Rich American Uncle is Dead and Buried Dr. Bernhard Kahn European Director of Joint Distribution Com

Dr. Bernhard Kahn, the European Director of the Joint Distribution Committee of America and a member of the Executive of the Jewish Agency, who has just returned here from his recent stay in America, received Jewish pressmen to-day at the European headquarters of the Joint Distribution Committee, and he, and also Dr. Joseph Rosen, the head of the Agrojoint in Russia, who came back with him from the United States, explained how the position stands now in America with regard to the raising of funds for Jewish constructive work in Eastern Europe and in Palestine.

My journey to America was not a journey for money Dr. Kahn said, but for maintaining the vital contact between the Jewish constructive forces in Europe and the Jewish leaders in America, and to provide a direct means of information, It is very difficult to rouse any interest in America now in East European affairs. The economic depression in America itself is so acute that people are very little disposed to listen to what is said about the depression in Europe, and in general they will not see the need for sending money. Nevertheless, the big American press like the “New York Times” published long articles about the constructive Jewish work in Eastern Europe. American Jewry understands that the constructive work in the East of Europe must not be allowed to collapse, but at the moment American Jewry is not in a position to help itself. All sections of American Jewry have suffered greatly from the crisis, and poverty has made rapid strides. I am assured that in some Jewish quarters in New York, Philadelphia and other towns, the want has become so acute that we really can say now that there are people there actually starving.

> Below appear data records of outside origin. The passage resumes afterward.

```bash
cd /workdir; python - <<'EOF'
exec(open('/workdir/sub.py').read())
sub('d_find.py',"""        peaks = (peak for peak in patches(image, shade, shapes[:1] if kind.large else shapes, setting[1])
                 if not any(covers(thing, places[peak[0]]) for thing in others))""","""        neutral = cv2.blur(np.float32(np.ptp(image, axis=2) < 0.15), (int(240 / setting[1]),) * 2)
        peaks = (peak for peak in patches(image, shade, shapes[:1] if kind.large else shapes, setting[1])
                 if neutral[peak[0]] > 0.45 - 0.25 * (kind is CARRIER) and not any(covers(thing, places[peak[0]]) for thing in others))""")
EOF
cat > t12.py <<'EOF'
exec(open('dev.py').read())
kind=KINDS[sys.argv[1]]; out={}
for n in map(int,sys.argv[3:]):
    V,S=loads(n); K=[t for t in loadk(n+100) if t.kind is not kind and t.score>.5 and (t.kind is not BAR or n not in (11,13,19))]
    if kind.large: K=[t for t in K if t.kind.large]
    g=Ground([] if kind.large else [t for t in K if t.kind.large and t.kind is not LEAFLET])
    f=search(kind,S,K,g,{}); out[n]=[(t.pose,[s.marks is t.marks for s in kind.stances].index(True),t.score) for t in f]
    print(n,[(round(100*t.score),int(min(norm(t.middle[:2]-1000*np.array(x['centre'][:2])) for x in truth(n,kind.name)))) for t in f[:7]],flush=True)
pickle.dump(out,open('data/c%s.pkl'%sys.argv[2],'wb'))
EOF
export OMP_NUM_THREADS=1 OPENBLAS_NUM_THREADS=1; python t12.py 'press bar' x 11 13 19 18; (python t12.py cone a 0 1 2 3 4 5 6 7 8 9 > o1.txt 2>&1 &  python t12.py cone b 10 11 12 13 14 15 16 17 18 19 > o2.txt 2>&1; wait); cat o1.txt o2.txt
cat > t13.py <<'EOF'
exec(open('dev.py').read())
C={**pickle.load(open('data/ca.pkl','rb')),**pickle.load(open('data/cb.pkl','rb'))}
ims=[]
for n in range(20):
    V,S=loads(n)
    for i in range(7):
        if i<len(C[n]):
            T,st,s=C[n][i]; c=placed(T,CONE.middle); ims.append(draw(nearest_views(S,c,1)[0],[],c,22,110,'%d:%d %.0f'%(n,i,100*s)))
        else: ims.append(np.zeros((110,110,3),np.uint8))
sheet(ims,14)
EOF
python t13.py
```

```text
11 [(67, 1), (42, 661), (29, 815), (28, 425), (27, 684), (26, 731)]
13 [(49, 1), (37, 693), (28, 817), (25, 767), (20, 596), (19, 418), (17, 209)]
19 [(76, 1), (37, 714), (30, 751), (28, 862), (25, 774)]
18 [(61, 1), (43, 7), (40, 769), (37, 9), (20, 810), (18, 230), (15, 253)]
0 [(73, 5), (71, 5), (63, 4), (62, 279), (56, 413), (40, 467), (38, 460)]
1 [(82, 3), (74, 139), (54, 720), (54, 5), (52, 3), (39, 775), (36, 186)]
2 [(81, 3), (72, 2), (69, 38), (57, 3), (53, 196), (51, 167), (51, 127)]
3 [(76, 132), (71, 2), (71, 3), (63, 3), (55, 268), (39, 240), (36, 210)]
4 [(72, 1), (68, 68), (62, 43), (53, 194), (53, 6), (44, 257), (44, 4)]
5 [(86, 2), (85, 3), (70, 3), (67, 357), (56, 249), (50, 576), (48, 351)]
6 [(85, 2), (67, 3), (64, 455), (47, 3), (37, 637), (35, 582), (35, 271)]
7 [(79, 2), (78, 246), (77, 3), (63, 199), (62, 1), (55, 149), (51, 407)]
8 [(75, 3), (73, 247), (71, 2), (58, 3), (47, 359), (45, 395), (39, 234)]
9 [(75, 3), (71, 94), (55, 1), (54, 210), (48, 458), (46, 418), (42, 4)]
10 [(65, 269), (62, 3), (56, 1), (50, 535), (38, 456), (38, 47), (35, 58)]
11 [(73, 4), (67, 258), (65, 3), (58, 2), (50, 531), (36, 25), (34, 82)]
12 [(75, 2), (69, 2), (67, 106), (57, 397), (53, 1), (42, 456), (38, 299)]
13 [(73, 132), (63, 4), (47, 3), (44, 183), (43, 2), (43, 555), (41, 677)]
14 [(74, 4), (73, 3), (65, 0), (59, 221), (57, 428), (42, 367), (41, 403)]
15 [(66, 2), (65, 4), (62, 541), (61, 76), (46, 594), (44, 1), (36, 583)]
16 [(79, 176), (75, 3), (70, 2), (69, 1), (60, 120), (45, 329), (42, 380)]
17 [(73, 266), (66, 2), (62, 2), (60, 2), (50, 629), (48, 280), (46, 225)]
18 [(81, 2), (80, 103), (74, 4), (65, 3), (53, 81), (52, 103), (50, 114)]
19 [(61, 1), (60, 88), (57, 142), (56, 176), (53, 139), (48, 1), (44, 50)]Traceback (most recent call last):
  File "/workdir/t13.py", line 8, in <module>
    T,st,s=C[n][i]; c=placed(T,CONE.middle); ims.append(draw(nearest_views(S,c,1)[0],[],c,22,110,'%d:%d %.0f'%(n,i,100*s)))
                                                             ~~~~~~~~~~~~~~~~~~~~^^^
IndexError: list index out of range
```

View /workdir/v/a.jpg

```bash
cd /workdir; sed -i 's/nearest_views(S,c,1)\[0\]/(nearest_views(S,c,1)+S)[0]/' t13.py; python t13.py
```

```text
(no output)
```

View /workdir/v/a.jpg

In spite of that, he went on, Dr. Joseph Rosen and I succeeded in stemming those tendencies which are based on the slogan – “Enough of help for Europe”. The vital connection between American and European Jewry has been maintained. Everything possible will be done for constructive work like that of the Foundation, but scarcely anything will remain over for purely philanthropic and cultural purposes.

SHOULD NOT BE IMAGINED RETURNING STABILITY IN AMERICA WILL BE ANYTHING LIKE OLD PROSPERITY: AMERICAN JEWRY FACED BY DANGER OF COLLAPSE OF ITS OWN RELIGIOUS CULTURAL AND EDUCATIONAL INSTITUTIONS

Not until the situation is stabilised will it be possible to rouse interest again in other things. Nor should it be imagined that the returning stability will be anything like the old prosperity. This dream is doomed to disappointment. It is time to bury the legend of the rich uncle in America.

But it will be easier when stability has returned to maintain the vital connection between the Jews of the old and the new worlds. At present American Jewry is faced by the danger of a collapse of their own religious, cultural and educational organisations. It is obvious that this danger is much closer to them than the same thing in Eastern Europe. On top of this, we must remember that they are collecting money in America now to help to maintain seven million unemployed over the winter. The collections are public and no Jew who is able to give anything at all can abstain. Collections for purposes outside the country cannot nowadays be carried through with the same amount of publicity.

OUR STAY IN AMERICA WAS A VERY UNPLEASANT EXPERIENCE THOUGH WE OURSELVES WERE GIVEN VERY WARM RECEPTION: AMERICA HAS WARM UNDERSTANDING FOR NEEDS OF PALESTINE BUT UNDER PRESENT CONDITIONS DIFFICULT TO EXTEND EXISTING JEWISH AGENCY CIRCLES AND RESULTS OF PALESTINE COLLECTIONS THEREFORE VERY UNSATISFACTORY

Turning to speak of the collections in America for the Palestine funds, Dr. Bernhard Kaha said that under present conditions it is difficult to extend the existing Jewish Agency circles in America, and consequently the results of the collections are very unsatisfactory. The Palestine drive, he said, brought in 745,000 dollars, including 200,000 dollars from the Hadassah.

There is a warm understanding in America for the needs of Palestine, Dr. Kahn said, but it was not possible to achieve any greater success.

The Jewish Agency leaders in Europe, he urged, must reckon with this fact, and take counsel what should be done under the circumstances to intensify the will to Palestine work.

My stay in America, Dr. Bernhard Kahn concluded, was a very unpleasant experience, though Dr. Rosen and I personally received a very warm reception.

We bring this consolation, however, he said, that we have succeeded in achieving one thing- the bridge between Jewry in the old world and the new remains standing, so that when the opportunity again offers the joint work can be resumed.

Dr. Bernhard Kahn added that American Jewry has a lively and warm understanding for the present dangerous position of the Jews in Germany and in Poland, and that the reports which are arriving there concerning the situation are being followed with keen interest.